Subcellular site of superoxide dismutase expression differentially controls AP-1 activity and injury in mouse liver following ischemia/reperfusion

Acute damage following ischemia and reperfusion (I/R) in the liver is in part caused by the generation of reactive oxygen species, such as superoxides, during the reperfusion event. Gene therapy directed at attenuating mitochondrial superoxide production following warm I/R injury in the liver has demonstrated great promise in reducing acute hepatocellular damage. In the present study, we have compared the: therapeutic effects of ectopic expression of mitochondrial (MnSOD) and cytoplasmic (Cu/ZnSOD) superoxide dismutase using recombinant adenoviral vectors for reducing I/R damage in the liver. Consistent with previous observations, recombinant adenoviral delivery of MnSOD to the liver significantly attenuated both acute liver damage and AP-1 activation following I/R injury to the livers of mice. However, ectopic expression of Cu/ZnSOD diminished neither I/R-induced elevations in serum alanine transaminase (ALT) nor AP-1 activation. Interestingly, baseline activation of AP-1 before I/R-induced injury was seen in livers infected with recombinant Ad.Cu/ZnSOD, but not Ad.MnSOD or Ad.LacZ, vectors.
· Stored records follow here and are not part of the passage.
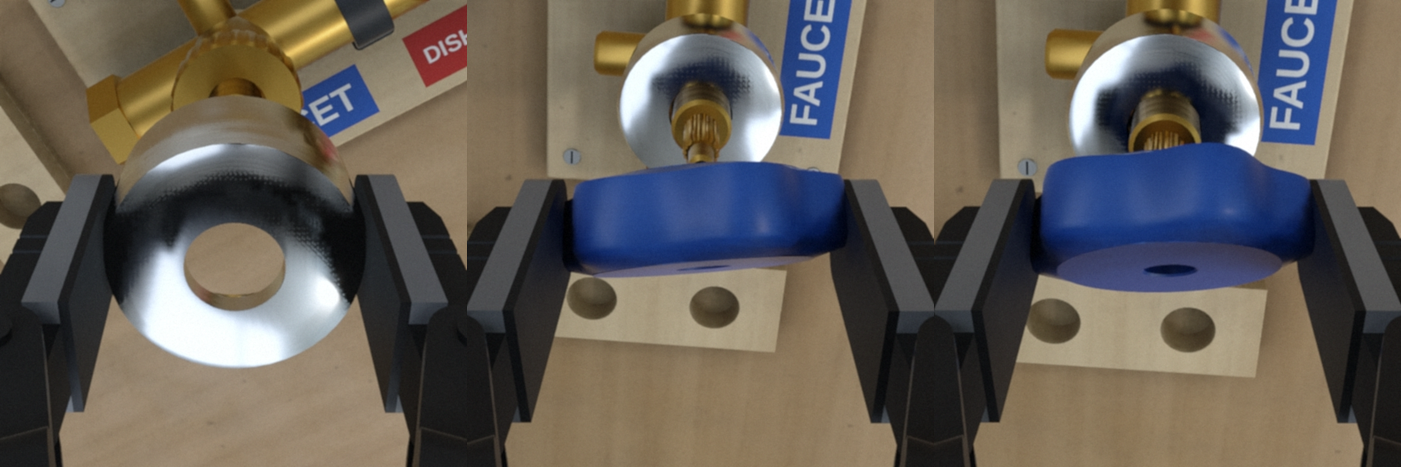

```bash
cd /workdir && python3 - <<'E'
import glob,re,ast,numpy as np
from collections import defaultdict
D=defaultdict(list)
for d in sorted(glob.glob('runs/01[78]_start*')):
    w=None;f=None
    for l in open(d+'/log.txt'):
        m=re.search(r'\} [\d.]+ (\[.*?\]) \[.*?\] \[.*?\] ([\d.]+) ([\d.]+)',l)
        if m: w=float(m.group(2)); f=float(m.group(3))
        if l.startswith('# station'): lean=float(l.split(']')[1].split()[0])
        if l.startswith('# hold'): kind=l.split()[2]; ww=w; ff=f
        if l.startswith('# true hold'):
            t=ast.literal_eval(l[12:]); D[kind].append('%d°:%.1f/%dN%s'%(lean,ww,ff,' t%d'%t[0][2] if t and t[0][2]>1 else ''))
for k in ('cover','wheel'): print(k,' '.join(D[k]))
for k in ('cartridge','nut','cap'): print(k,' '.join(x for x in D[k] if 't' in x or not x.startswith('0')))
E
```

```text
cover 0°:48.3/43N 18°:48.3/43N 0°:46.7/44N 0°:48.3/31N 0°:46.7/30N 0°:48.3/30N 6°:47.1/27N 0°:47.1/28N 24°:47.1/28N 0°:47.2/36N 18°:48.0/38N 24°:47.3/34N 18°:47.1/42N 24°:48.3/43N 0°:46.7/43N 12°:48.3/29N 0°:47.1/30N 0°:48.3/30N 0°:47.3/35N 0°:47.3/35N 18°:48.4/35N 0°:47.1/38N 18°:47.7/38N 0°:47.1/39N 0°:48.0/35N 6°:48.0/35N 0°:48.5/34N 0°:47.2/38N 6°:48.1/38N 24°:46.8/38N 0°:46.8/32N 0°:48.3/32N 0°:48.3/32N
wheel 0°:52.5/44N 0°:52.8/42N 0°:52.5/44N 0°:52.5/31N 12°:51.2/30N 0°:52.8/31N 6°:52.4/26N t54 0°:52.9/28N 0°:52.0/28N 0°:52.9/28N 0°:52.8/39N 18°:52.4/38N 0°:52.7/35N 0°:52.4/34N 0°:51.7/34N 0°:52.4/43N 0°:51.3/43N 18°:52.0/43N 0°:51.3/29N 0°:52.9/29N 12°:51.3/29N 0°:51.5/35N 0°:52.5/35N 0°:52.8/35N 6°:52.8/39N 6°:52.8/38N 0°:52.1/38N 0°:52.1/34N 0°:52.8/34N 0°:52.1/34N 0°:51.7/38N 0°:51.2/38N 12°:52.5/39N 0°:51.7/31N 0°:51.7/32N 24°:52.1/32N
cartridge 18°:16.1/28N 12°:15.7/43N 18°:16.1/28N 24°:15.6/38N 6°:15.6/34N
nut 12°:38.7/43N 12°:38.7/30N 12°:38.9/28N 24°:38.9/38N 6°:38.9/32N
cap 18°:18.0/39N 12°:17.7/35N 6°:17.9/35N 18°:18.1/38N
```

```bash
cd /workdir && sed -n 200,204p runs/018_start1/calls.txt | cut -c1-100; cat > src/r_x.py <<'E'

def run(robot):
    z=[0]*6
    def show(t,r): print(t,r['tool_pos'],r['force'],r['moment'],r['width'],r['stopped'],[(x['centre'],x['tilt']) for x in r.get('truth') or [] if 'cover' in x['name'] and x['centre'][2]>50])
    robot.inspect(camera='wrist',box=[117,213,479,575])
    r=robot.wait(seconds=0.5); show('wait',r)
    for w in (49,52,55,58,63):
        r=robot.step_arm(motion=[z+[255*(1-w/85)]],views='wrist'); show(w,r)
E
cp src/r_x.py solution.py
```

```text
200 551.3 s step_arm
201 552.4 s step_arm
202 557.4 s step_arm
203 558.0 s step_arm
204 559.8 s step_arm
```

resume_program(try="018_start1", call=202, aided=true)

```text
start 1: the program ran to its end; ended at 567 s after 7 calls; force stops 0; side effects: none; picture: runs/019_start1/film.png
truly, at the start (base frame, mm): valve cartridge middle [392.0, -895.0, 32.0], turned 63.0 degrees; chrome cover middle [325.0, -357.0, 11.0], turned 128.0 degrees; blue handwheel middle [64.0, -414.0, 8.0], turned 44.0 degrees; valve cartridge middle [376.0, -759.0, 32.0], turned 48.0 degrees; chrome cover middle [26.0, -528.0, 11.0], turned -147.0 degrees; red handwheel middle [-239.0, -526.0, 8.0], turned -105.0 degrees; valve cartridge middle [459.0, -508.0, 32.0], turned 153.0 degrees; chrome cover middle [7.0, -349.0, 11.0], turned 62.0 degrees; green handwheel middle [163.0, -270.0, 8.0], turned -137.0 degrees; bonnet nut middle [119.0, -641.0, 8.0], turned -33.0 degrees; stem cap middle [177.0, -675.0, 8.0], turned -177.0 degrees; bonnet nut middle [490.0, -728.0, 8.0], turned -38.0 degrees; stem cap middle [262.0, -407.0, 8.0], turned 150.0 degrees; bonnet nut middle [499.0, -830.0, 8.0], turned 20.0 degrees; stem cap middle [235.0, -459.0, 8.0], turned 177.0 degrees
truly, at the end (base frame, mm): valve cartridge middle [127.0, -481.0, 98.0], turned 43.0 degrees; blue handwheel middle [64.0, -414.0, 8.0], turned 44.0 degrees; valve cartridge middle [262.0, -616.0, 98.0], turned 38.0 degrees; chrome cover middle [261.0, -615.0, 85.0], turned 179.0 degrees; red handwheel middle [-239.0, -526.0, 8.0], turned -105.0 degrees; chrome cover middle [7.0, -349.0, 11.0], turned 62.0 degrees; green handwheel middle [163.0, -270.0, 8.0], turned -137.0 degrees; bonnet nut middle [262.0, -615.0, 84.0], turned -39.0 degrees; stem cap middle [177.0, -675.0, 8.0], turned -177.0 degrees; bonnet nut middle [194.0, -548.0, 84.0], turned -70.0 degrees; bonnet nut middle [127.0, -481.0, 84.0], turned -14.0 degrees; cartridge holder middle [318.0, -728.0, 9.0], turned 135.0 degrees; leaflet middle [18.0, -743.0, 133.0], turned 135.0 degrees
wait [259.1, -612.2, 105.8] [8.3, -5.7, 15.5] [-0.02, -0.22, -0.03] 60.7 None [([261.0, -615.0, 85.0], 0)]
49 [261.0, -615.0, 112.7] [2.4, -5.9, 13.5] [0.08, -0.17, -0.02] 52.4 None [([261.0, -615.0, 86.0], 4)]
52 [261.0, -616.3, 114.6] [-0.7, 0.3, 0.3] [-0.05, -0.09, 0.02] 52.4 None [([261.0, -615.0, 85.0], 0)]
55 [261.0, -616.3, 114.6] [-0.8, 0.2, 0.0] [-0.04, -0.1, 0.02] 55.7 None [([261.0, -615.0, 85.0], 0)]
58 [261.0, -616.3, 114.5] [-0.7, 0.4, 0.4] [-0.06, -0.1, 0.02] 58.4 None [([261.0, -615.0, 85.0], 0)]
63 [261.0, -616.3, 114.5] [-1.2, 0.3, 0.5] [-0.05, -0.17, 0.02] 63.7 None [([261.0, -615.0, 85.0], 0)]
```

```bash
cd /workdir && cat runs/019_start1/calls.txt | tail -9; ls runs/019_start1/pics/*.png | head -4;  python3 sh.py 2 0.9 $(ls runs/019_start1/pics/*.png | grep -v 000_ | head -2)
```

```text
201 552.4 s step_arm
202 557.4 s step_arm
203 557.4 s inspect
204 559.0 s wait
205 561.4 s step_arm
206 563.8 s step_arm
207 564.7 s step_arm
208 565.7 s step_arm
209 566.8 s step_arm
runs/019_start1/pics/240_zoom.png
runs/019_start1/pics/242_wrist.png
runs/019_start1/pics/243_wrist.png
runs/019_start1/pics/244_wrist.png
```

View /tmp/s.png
The level of Cu/ZnSOD-induced AP-1 activation was significantly reduced by ablation of Kupffer cells or by coexpression of catalase, suggesting that increased H2O2 production facilitated by Cu/ZnSOD in hepatocytes and/or Kupffer cells may be responsible for AP-1 activation. In vitro reconstitution studies using hepatocyte and macrophage cell lines demonstrated that Cu/ZnSOD overexpression induces AP-1 in both cell types, and that secretion of a Cu/ZnSOD-induced macrophage factor is capable of elevating AP-1 in hepatocytes. In summary, our findings demonstrate that subcellular sites of superoxide production in the liver can differentially affect the outcome of I/R injury in the liver and selectively influence AP-1 activation.